Aku sudah kembali ke rumah tante Desi. Membawa beberapa belanjaan yang setengah mati mengangkatnya. Untung saja tadi abang gojeknya berbaik hati mau menolongku untuk mengangkatnya.
"Ya Allah, Nay?" teriak tante Desi melihat aku membawa dua kantong belanjaan yang berat.
"Ares kadang otaknya nggak kepake," sambung tante Desi kesal.
"Emang sih, Tan." Aku tertawa geli.
"Gimana keadaan Leana, Tan?" tanyaku yang tak melihat keberadaan Leana lagi.
"Nggak apa-apa. Cuma kena percikan dikit. Dikit banget loh, Nay. Pas tante mau ambil p3k, Ares udah datang aja. Sekarang Leana udah ada di kamar tamu."
"Oh gitu, baguslah kalau nggak kenapa-apa. Kalau gitu aku minta maaf banget, Tan. Aku harus balik, soalnya mau nemenin Yuni ke WO," bohongku.
"Lho? Emang nggak bisa ditunda, Nay? Sedih dong tanye nanti pas makannya kamu malah nggak ada." Perempuan yang seumuran mama itu menatapku sedih.
"Maaf banget ya, Tan. Nanti aku usahain entar malem bisa ke sini." Aku meyakinkan tante Desi yang masih seperti ingin menahanku.
"Yaudah, kalau kamu sampai nggak datang tante ngambek sama kamu." Aku mengangguk bahagia.
Aku sudah ada di rumah duduk santai di sofa yang ada di depan tv. Sambil menikmati cookies buatan mama. Aku mendengar langkah mama sedang mendekat.
"Nay, kenapa udah balik?" tanya mama bingung melihatku sedang sibuk dengan ponsel.
"Lagi malas," jawabku sekenanya.
"Kok malas? Biasanya nggak gini." Mama memicingkan matanya.
"Apa sih, Ma?" Aku kesal menerima tatapan mama itu.
"Pasti ada sesuatu, kan?"
"Sok tahu mama, mah."
Aku menatap mama sejenak, lalu membenarkan posisiku
"Ma, Ares mau nikah sama Leana, dan Leana memintaku untuk tidak berada di dekat Ares." Aku menceritakannya kepada mama bukan untuk apa-apa. Tapi, aku ingin mama juga bisa ambil jarak karena bagaimana pun Leana adalah calon istri Ares.
"Ngaco kamu ah," timpal mama.
"Serius aku, Ma.
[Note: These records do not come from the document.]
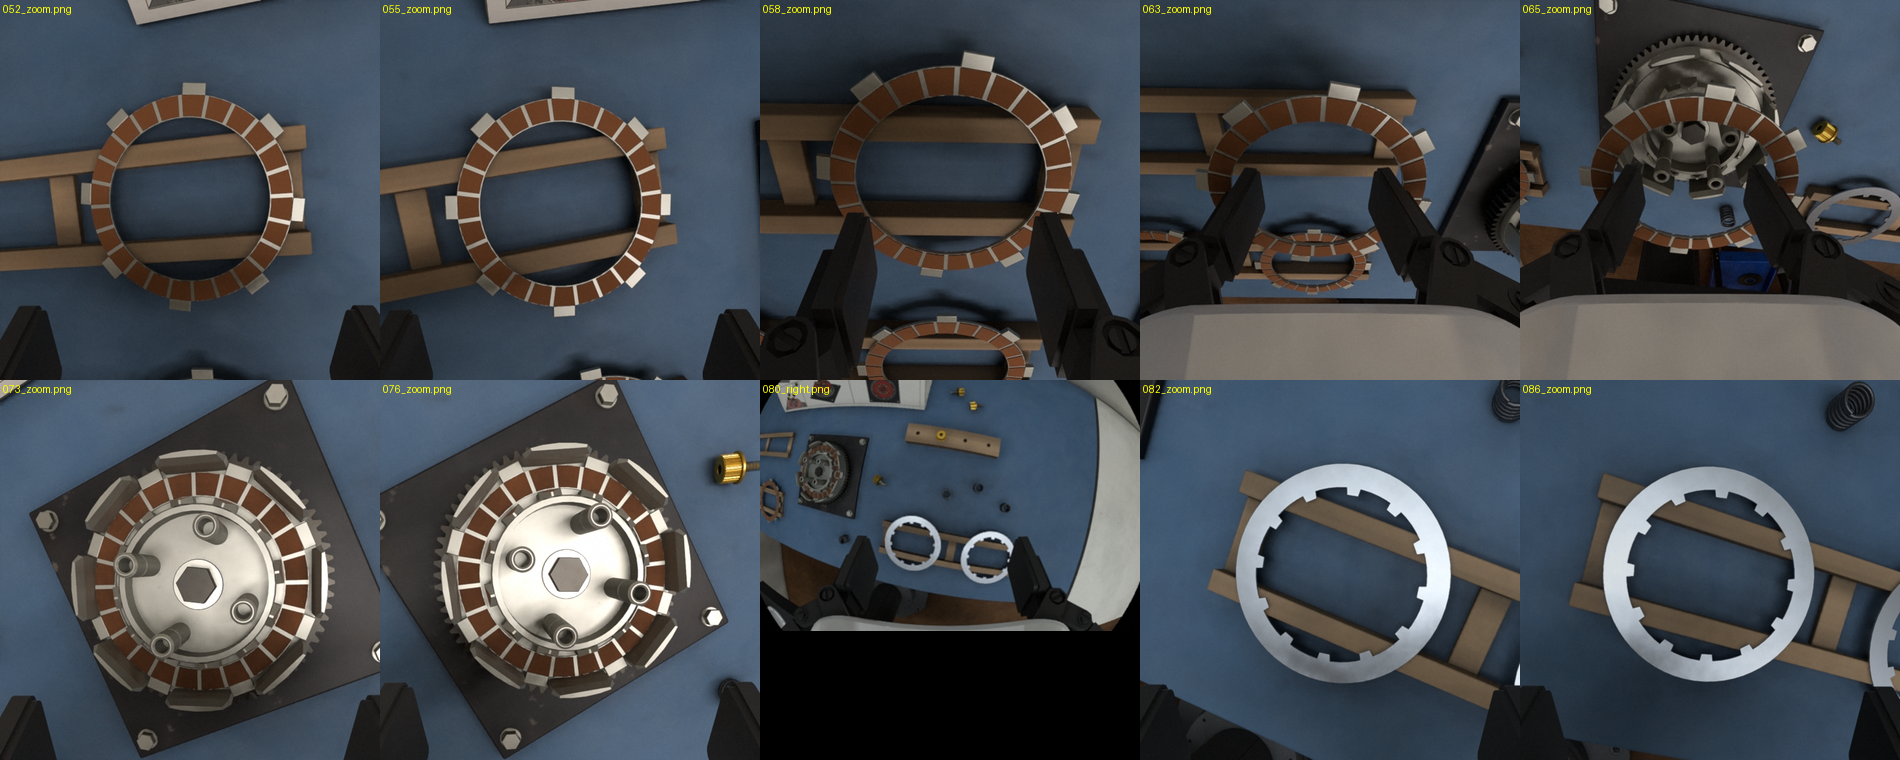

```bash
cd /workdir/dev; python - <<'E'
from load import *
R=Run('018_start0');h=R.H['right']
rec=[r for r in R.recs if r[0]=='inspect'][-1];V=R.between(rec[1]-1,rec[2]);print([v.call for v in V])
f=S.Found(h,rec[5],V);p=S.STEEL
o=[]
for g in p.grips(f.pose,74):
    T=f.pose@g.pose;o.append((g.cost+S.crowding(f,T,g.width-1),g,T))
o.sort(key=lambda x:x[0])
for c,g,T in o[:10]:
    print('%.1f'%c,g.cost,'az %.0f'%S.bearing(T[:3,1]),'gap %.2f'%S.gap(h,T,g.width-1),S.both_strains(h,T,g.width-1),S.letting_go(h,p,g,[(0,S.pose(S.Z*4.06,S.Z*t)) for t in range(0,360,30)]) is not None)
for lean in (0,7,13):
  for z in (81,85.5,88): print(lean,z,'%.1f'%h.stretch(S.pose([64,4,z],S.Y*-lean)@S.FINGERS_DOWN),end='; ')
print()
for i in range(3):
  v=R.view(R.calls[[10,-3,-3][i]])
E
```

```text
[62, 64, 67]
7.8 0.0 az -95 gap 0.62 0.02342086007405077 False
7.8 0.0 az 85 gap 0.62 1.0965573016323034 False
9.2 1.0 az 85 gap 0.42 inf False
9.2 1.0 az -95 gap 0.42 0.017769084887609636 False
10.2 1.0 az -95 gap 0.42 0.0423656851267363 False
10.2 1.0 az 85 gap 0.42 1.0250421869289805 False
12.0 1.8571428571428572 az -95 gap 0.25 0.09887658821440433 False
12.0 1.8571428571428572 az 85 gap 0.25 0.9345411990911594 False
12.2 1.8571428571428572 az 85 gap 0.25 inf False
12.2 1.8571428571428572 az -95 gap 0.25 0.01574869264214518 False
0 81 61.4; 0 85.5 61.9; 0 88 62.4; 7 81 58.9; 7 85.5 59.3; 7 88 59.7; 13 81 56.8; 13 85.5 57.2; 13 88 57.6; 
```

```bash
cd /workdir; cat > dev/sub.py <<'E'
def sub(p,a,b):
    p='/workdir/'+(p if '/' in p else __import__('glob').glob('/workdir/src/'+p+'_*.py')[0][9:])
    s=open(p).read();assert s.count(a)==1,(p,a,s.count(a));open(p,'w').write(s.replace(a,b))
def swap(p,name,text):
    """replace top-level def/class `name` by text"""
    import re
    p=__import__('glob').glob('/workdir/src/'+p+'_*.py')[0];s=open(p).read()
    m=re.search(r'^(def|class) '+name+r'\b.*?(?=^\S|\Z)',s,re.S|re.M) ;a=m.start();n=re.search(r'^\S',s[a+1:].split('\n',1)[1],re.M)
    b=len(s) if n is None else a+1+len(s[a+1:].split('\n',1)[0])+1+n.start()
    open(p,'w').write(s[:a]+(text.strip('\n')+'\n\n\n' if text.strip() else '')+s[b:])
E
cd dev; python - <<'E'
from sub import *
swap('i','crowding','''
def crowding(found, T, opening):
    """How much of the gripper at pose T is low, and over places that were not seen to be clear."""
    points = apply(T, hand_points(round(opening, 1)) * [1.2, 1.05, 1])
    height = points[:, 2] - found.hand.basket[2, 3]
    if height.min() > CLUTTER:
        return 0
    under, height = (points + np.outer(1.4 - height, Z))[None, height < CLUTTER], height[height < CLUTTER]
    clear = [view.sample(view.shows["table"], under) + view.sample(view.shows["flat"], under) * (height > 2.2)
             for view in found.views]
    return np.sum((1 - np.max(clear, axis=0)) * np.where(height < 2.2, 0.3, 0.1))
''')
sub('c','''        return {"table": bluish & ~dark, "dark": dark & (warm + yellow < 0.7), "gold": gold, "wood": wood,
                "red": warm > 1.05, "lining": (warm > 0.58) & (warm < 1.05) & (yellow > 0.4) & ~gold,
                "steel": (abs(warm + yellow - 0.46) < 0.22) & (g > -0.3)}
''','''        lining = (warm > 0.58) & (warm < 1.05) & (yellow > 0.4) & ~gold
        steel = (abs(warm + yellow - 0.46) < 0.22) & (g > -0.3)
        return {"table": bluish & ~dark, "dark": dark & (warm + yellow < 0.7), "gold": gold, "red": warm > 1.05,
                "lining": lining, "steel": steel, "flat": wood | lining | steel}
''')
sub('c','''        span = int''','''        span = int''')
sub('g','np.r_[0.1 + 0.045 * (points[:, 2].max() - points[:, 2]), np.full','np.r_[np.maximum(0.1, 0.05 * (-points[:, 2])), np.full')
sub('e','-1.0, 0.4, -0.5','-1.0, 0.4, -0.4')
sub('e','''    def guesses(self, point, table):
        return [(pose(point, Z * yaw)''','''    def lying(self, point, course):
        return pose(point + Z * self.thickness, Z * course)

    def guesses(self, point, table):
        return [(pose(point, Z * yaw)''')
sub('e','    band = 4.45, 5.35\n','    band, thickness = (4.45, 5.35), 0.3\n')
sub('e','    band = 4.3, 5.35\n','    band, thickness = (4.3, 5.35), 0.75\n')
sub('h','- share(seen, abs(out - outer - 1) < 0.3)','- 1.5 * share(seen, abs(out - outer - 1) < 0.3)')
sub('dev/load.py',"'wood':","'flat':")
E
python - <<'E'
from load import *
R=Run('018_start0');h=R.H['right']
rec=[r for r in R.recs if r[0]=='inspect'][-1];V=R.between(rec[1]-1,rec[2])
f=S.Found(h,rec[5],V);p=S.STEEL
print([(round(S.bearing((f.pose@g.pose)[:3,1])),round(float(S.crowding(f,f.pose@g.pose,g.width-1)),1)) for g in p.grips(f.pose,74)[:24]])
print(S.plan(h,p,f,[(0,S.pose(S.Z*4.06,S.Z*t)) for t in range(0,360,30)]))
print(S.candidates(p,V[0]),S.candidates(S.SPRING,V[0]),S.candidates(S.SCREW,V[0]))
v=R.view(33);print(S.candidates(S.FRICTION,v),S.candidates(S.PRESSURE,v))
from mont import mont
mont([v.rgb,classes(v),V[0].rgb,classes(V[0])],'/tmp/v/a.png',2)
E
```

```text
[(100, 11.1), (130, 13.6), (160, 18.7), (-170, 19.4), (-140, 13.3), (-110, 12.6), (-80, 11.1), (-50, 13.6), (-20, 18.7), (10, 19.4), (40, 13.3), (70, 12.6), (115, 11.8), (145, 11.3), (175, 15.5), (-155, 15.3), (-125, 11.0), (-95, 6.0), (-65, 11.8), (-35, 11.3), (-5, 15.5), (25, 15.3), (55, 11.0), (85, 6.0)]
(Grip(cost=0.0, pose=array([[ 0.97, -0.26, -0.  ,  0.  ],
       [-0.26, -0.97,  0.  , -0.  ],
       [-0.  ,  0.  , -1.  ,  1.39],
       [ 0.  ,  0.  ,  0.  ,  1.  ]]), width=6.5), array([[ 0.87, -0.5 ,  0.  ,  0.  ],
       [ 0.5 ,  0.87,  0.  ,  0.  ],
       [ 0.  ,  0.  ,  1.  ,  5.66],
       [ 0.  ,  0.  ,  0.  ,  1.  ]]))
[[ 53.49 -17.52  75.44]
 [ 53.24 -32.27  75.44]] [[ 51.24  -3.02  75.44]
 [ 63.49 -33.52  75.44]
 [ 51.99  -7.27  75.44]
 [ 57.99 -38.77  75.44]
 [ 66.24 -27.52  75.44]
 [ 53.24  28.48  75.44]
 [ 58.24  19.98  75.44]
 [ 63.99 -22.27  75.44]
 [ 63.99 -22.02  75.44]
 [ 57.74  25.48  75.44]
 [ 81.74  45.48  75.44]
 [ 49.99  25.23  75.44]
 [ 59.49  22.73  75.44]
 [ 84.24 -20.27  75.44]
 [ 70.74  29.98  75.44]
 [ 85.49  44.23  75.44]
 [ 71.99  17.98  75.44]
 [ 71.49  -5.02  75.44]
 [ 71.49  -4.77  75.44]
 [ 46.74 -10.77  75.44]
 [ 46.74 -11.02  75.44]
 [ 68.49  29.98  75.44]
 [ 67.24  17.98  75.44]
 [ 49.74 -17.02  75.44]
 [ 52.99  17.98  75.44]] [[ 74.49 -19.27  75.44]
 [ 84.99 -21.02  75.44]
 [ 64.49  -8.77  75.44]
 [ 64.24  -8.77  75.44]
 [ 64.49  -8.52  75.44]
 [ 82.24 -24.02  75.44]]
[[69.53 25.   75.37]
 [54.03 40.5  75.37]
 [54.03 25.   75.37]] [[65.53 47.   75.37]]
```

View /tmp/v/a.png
Wajar kalau Leana begitu, aku juga nggak suka kalau semisal calon aku dekat dengan cewek lain. Meskipun itu sahabatnya sendiri. Kita harus hargai perasaan Leana, Ma."
Mama terlihat sedang berpikir dan mendadak wajahnya menjadi sendu.
"Mama kenapa?" Aku khawatir melihat wajah mama.
"Nggak apa-apa, ia mama setuju kalau kamu jauh-jauh dari Leana."
"Bukan Leana, Ma. Tapi, Ares." Aku meralat ucapan mama.
"Ia pokoknya keduanya, haruskah kita pindah dari rumah ini?" Mama tersenyum lebar.
Tunggu! Itu bukan senyum bahagia, seperti ada keterpaksaan dari senyum mamaku. Aku tahu karena aku bukan anak kecil yang tak mengerti apa-apa.
"Mama lebay ih, kita kurangin aja intensitas kita ketemu keluarga om Rayhan. Ada perasaan yang harus kita jaga," celotehku.
Mama mengangguk lalu berdiri dan meninggalkanku sendiri. Merasa bosan di hari minggu yang menyebalkan ini. Aku kembali ke kamarku membuka laptop yang hampir beberapa bulan ini tak kubuka-buka. Aku langsung membukan file drama Koreaku yang sudah lama kusimpan. Aku mengulan menonton drama berjudul Descendant of The Sun. Drama yang saat itu mendapatkan rating terbaik se-Korea. Drama yang mempertemukan Song Hye Kyo dan Song Jongki sebagai pemerannya, benar-benar membuatku tak pernah bosan untuk menonton drama itu berkali-kali. Sayang sekali, di dunia nyata Song-song Couple harus bercerai.
Aku terhanyut dalam drama yang kutonton, sampai orang masuk ke kamarku pun aku tak sadar.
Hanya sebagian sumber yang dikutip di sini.